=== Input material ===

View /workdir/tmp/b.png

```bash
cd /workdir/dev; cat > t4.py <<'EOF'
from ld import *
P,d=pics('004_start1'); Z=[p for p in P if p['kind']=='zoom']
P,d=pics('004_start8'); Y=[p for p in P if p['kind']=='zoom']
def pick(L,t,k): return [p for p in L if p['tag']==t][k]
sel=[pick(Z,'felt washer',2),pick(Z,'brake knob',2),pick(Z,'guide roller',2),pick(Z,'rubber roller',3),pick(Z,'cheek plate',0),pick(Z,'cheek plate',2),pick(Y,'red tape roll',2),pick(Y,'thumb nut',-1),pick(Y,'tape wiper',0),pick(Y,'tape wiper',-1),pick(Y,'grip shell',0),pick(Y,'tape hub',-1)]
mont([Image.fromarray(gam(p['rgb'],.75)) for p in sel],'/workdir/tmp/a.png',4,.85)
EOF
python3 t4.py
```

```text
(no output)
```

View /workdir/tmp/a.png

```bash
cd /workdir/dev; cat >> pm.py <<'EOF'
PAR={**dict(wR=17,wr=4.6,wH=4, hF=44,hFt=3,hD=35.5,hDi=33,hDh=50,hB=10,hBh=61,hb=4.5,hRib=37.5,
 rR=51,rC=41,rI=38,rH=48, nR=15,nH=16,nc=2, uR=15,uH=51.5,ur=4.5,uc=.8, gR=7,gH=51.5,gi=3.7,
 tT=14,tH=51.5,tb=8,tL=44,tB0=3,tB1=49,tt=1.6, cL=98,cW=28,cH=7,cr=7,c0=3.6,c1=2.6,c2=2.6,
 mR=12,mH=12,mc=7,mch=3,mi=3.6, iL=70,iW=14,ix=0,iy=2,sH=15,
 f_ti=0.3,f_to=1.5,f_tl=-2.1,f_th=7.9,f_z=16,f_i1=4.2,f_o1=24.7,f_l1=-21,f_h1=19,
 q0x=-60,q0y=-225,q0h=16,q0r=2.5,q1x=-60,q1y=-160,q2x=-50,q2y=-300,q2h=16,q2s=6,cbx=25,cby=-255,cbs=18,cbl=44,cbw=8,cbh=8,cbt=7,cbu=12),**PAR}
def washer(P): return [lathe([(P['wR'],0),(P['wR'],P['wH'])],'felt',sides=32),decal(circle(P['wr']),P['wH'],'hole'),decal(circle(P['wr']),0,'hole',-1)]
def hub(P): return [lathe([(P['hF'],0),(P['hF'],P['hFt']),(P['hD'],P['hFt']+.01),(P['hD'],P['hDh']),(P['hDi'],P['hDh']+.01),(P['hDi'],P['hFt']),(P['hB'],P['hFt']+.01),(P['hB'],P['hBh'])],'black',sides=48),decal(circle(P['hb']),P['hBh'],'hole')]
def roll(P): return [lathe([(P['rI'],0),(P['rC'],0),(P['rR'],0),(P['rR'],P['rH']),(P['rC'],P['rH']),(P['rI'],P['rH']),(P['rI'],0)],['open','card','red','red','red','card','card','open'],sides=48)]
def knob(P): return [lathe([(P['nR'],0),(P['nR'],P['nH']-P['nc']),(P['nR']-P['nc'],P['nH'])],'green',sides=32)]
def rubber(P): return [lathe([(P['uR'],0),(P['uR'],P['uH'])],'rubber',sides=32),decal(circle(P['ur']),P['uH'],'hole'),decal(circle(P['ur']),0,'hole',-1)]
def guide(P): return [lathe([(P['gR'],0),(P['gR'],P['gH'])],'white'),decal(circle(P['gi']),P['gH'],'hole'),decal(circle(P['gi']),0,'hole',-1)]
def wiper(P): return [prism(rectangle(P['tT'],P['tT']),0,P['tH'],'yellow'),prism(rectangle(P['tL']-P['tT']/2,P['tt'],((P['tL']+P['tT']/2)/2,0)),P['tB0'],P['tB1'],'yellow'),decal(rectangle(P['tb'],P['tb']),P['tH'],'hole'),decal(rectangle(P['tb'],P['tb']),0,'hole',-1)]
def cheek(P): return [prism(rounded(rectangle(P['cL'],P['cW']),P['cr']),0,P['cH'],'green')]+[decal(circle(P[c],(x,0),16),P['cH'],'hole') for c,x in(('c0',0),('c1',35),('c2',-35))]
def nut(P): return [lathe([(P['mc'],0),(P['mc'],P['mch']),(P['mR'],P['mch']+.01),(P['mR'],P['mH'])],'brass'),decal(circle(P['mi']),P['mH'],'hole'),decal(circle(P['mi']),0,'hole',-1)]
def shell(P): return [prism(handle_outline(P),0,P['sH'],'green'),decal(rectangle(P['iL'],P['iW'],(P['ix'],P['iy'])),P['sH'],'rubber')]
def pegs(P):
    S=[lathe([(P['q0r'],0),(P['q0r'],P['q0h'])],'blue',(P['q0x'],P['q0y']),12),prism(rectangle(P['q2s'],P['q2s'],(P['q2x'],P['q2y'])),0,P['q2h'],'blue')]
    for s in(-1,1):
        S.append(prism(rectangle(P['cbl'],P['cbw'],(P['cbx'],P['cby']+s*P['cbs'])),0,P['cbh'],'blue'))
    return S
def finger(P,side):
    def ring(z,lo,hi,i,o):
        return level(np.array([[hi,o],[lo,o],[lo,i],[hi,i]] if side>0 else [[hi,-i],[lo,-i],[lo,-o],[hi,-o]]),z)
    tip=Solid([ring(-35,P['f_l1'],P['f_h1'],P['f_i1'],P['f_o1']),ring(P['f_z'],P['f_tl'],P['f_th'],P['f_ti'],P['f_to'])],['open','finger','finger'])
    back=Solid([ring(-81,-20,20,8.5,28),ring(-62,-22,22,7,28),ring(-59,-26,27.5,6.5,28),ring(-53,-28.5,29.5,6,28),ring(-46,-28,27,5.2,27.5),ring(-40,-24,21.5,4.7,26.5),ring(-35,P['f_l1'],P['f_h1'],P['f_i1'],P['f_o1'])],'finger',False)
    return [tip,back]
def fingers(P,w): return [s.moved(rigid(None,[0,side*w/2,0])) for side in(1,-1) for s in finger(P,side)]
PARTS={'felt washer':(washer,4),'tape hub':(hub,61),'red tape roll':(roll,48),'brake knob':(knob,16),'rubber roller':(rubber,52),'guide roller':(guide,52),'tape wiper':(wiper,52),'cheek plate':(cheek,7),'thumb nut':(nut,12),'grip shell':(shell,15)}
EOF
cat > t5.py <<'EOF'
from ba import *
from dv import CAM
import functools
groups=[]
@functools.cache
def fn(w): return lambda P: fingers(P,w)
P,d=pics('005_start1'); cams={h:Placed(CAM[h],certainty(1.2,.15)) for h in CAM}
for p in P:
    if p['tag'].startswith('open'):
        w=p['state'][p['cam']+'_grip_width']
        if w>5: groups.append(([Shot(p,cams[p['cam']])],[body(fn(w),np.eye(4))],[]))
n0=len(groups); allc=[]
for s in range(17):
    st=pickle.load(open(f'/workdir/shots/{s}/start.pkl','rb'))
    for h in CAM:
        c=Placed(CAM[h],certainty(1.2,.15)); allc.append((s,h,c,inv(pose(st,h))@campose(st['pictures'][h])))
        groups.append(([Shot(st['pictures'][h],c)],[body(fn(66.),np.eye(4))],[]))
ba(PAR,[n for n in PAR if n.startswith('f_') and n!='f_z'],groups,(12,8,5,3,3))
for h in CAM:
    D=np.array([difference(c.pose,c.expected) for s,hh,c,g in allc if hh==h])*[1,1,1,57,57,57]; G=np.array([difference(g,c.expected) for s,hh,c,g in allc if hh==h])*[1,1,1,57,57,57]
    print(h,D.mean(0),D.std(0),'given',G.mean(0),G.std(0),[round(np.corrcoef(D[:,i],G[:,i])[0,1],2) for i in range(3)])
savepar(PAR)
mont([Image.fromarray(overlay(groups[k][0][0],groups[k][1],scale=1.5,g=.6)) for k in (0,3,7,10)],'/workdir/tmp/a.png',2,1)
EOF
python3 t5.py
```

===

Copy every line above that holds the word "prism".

def wiper(P): return [prism(rectangle(P['tT'],P['tT']),0,P['tH'],'yellow'),prism(rectangle(P['tL']-P['tT']/2,P['tt'],((P['tL']+P['tT']/2)/2,0)),P['tB0'],P['tB1'],'yellow'),decal(rectangle(P['tb'],P['tb']),P['tH'],'hole'),decal(rectangle(P['tb'],P['tb']),0,'hole',-1)]
def cheek(P): return [prism(rounded(rectangle(P['cL'],P['cW']),P['cr']),0,P['cH'],'green')]+[decal(circle(P[c],(x,0),16),P['cH'],'hole') for c,x in(('c0',0),('c1',35),('c2',-35))]
def shell(P): return [prism(handle_outline(P),0,P['sH'],'green'),decal(rectangle(P['iL'],P['iW'],(P['ix'],P['iy'])),P['sH'],'rubber')]
    S=[lathe([(P['q0r'],0),(P['q0r'],P['q0h'])],'blue',(P['q0x'],P['q0y']),12),prism(rectangle(P['q2s'],P['q2s'],(P['q2x'],P['q2y'])),0,P['q2h'],'blue')]
        S.append(prism(rectangle(P['cbl'],P['cbw'],(P['cbx'],P['cby']+s*P['cbs'])),0,P['cbh'],'blue'))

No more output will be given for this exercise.